Es ya el final del año: de un año que se acumula como tantos otros en el cesto de lo pasado. Y en medio de las festividades, de los brindis, de los abrazos, no puede uno dejar de mirar con nostalgia lo que ha quedado atrás.

Al final uno se va haciendo inevitablemente viejo. Cuando uno es joven es difícil entender el proceso. Piensa uno que la juventud se mantendrá como por arte de magia. Quizá por eso los jóvenes suelen tratar con tanto desprecio a los viejos: no creen que llegarán realmente a ser como ellos. Cuando se dan cuenta de que el tiempo pasa por todos, ya es demasiado tarde.

Sí, yo también me he vuelto viejo. He cumplido este año el medio siglo de vida. Es mucho tiempo: especialmente en un país en que una tercera parte de la población tiene menos de 15 años. Pasé sin darme cuenta de niño prodigio a viejo tonto.

Soy lo suficientemente viejo para haber tenido una televisión de blanco y negro en que se veían solamente tres canales. Y para haber coleccionado discos de música impresos en acetato negro y que se escuchaban con una aguja: los tuve de 33 revoluciones por minuto y de 45 y llegué a tener unos cuantos de 78.

Puedo recordar los tiempos en que los conservadores insistían en usar el anacrónico nombre de “Rusia” cuando “Unión Soviética” había sido el nombre oficial durante cuatro décadas. No me habría imaginado que, cuatro décadas después, “Unión Soviética” sería el término anacrónico y Rusia el oficial.

Recuerdo los tiempos en que viajar por avión era motivo de fiesta: las familias se ponían sus mejores trajes para hacerlo. En ese entonces, nuestros jóvenes no lo saben, podía uno entrar a un avión sin ser revisado y esculcado como criminal.

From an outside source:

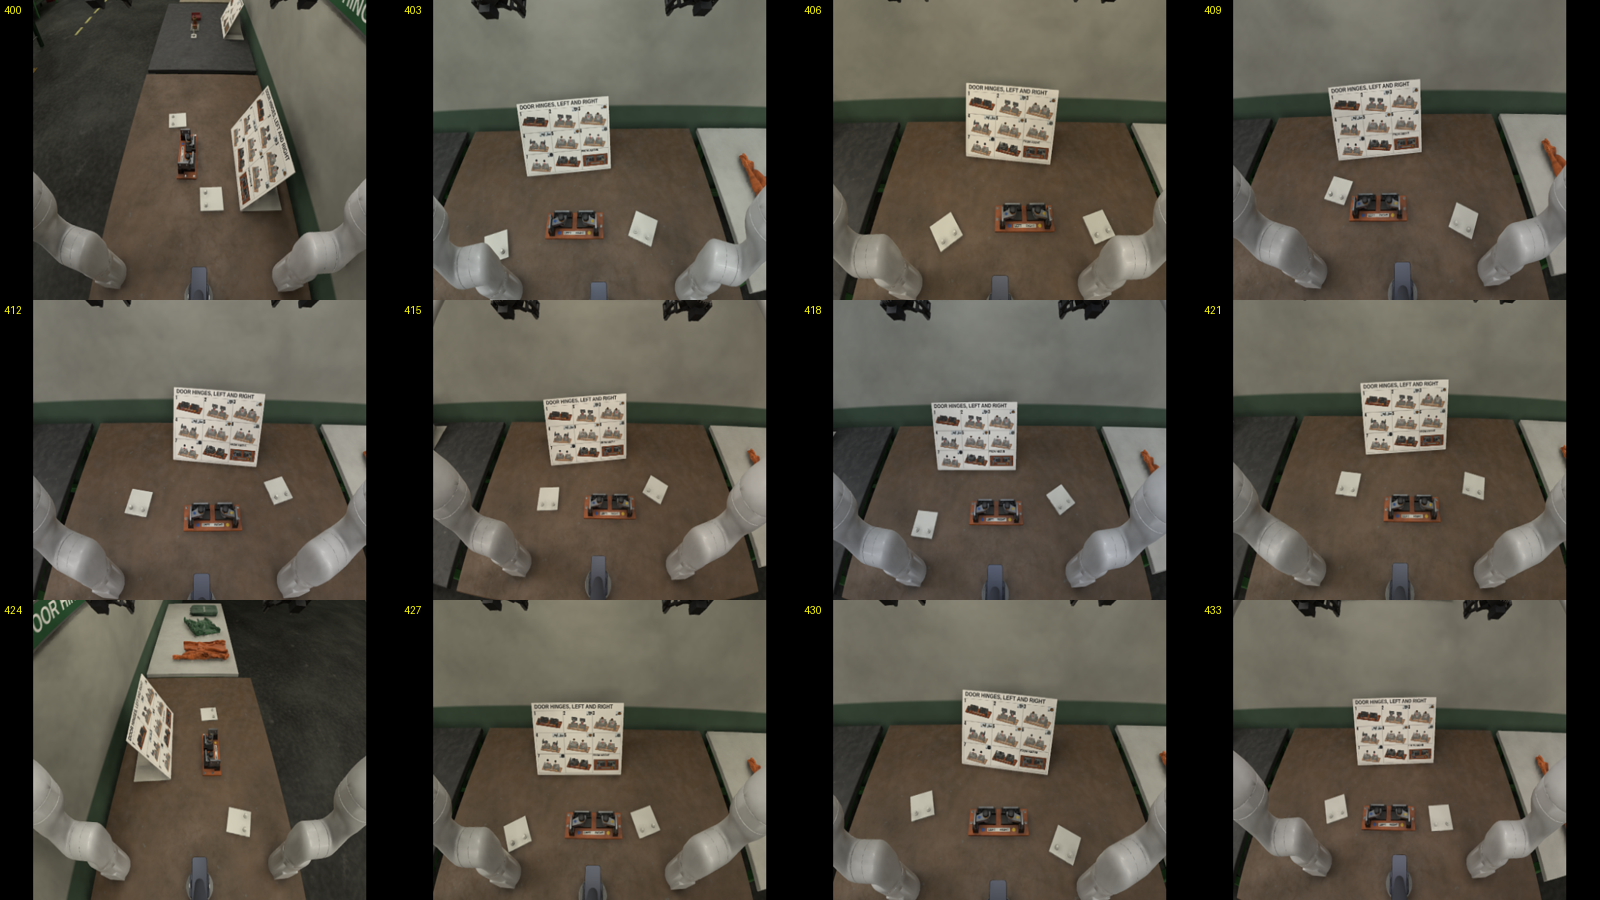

Recuerdo que en los aviones se servía de comer algo más que una minúscula bolsa de cacahuates.

No han desaparecido todavía de mis recuerdos los tiempos en que para hacer una suma o una resta había que calcular mentalmente —o por lo menos con los dedos— cuántas unidades se añadían o se sustraían. De igual manera, para hacer una multiplicación o una división había que aplicar unas tablas de multiplicar aprendidas de memoria por repetición constante. Las calculadoras electrónicas eran juguetes de ejecutivos. Nadie cuestionaba que en la escuela había que aprender de memoria las tablas de multiplicación o las fechas y los nombres de la historia.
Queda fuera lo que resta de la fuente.